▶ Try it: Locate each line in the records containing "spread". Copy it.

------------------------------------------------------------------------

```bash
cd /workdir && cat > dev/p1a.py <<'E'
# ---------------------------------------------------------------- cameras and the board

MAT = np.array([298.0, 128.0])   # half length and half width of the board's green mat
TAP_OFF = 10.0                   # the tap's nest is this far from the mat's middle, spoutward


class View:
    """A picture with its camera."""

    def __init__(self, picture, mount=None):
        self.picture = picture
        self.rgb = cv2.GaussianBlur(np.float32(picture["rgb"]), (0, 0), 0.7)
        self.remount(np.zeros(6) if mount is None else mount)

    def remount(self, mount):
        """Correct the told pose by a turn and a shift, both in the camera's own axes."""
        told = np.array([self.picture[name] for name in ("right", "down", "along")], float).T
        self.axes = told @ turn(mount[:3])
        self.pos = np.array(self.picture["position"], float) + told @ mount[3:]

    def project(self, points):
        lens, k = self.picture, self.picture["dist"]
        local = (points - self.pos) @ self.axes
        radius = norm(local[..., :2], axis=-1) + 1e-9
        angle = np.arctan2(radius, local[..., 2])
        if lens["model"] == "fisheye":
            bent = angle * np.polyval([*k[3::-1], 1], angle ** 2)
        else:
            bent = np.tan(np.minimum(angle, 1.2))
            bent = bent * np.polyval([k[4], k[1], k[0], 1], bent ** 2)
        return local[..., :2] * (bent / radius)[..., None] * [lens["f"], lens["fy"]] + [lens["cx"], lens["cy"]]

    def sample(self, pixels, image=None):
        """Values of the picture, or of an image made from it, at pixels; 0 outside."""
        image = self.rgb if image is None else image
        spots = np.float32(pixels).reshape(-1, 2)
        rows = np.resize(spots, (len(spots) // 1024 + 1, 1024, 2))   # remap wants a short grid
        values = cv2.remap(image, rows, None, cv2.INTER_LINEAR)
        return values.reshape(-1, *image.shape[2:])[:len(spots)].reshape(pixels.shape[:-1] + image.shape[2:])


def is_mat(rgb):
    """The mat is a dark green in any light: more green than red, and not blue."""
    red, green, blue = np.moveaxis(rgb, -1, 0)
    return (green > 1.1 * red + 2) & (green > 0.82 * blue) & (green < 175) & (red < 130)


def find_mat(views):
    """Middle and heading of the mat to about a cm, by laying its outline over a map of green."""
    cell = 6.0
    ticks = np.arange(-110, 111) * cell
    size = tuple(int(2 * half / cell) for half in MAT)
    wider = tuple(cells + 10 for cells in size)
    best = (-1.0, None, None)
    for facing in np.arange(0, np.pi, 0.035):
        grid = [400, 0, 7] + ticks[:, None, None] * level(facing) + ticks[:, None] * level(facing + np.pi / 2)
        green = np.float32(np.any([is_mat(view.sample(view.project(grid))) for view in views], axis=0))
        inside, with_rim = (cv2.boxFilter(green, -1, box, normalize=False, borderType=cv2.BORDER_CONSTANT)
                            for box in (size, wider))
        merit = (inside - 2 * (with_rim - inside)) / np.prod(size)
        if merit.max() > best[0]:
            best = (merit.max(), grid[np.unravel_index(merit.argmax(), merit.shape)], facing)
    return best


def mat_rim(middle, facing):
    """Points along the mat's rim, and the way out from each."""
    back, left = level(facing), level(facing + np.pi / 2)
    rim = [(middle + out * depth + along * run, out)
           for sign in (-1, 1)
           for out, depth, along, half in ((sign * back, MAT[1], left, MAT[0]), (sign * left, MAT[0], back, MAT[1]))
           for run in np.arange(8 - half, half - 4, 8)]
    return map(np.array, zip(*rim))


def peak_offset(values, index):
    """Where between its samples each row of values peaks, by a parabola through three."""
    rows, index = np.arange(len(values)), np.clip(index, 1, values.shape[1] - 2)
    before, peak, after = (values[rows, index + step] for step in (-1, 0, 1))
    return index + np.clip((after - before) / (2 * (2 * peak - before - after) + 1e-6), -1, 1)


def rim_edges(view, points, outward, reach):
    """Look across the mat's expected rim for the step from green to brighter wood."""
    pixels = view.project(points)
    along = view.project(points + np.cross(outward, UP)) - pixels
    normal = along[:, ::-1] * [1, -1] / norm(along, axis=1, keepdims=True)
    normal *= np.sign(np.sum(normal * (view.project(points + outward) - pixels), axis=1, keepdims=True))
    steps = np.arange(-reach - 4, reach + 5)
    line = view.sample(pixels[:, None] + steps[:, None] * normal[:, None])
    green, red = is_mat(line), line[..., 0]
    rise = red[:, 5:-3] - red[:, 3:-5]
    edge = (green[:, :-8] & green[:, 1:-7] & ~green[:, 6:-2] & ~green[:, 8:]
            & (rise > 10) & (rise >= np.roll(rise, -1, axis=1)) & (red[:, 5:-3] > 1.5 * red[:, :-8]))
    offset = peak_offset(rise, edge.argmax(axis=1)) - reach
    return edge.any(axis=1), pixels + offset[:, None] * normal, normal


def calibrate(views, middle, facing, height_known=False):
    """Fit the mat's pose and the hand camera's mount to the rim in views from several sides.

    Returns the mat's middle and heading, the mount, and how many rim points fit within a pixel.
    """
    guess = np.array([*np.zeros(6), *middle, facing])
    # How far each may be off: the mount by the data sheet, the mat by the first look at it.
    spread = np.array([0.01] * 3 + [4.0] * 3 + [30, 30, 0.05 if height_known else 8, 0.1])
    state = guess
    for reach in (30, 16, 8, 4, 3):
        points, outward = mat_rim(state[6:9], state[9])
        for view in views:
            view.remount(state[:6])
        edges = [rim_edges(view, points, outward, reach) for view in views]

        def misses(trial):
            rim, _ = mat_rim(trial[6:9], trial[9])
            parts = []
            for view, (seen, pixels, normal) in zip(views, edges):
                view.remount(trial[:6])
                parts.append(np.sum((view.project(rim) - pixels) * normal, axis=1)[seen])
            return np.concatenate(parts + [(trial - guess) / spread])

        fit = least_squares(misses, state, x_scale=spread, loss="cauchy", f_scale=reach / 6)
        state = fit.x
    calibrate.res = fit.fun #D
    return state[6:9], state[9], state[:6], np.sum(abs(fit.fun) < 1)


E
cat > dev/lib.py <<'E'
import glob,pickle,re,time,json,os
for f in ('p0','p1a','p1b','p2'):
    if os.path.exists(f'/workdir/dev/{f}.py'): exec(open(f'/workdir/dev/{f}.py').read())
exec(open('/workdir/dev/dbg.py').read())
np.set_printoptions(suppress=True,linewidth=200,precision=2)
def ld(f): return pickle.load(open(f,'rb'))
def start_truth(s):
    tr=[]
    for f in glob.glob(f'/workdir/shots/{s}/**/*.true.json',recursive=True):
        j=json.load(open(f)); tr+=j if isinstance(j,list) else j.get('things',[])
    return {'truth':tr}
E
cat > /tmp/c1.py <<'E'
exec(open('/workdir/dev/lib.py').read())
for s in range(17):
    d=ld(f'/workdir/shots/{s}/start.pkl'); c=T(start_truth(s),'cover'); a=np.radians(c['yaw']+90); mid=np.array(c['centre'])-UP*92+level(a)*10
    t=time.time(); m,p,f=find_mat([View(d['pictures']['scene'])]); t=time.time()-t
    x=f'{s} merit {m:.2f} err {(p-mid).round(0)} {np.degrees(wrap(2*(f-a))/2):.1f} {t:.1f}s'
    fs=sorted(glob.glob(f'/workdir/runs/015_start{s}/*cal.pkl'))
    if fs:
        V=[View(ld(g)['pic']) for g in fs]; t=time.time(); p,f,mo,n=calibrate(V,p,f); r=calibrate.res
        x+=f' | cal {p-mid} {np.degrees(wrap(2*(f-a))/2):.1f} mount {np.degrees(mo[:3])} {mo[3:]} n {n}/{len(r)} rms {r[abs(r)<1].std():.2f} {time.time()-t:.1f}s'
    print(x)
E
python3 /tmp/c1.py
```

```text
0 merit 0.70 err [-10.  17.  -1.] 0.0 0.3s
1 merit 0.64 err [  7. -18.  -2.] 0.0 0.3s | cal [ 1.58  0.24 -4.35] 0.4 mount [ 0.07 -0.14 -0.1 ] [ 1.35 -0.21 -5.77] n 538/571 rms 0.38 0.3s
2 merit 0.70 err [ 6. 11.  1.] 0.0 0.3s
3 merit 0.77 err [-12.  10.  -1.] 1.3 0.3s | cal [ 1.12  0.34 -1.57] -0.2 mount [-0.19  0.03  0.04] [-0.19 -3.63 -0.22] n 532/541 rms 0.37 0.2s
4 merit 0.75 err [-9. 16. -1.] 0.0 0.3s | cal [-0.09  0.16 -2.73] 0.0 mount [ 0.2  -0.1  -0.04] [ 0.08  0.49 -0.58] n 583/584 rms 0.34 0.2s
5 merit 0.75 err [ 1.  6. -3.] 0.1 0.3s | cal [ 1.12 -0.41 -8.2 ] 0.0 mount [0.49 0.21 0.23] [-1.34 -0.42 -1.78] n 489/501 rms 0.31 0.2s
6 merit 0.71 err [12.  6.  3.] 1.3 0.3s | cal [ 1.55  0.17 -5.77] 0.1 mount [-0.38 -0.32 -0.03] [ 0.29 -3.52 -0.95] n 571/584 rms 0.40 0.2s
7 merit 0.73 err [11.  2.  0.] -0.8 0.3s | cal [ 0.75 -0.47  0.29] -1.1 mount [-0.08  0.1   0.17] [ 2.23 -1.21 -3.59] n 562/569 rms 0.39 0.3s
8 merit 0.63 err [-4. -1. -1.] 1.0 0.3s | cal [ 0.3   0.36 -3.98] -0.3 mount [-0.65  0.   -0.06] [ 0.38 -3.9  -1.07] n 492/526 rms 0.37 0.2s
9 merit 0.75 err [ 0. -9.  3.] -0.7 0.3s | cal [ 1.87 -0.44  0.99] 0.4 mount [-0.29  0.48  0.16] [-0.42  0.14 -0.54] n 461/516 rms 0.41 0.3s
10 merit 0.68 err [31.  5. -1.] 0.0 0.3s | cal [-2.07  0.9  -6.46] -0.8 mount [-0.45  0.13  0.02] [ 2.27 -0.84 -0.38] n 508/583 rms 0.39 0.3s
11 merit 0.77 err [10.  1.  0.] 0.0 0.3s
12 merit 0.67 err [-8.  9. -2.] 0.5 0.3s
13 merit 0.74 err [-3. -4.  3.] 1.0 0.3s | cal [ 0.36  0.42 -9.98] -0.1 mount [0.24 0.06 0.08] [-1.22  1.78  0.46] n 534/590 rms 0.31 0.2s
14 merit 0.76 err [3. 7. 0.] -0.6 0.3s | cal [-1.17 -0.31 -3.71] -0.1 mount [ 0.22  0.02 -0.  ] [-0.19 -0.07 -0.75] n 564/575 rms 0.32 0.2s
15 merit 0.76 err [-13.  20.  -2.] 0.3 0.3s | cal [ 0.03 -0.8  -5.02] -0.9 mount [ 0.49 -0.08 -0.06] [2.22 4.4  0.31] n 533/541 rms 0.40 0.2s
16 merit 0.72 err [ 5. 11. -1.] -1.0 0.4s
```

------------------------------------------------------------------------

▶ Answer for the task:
    spread = np.array([0.01] * 3 + [4.0] * 3 + [30, 30, 0.05 if height_known else 8, 0.1])
            return np.concatenate(parts + [(trial - guess) / spread])
        fit = least_squares(misses, state, x_scale=spread, loss="cauchy", f_scale=reach / 6)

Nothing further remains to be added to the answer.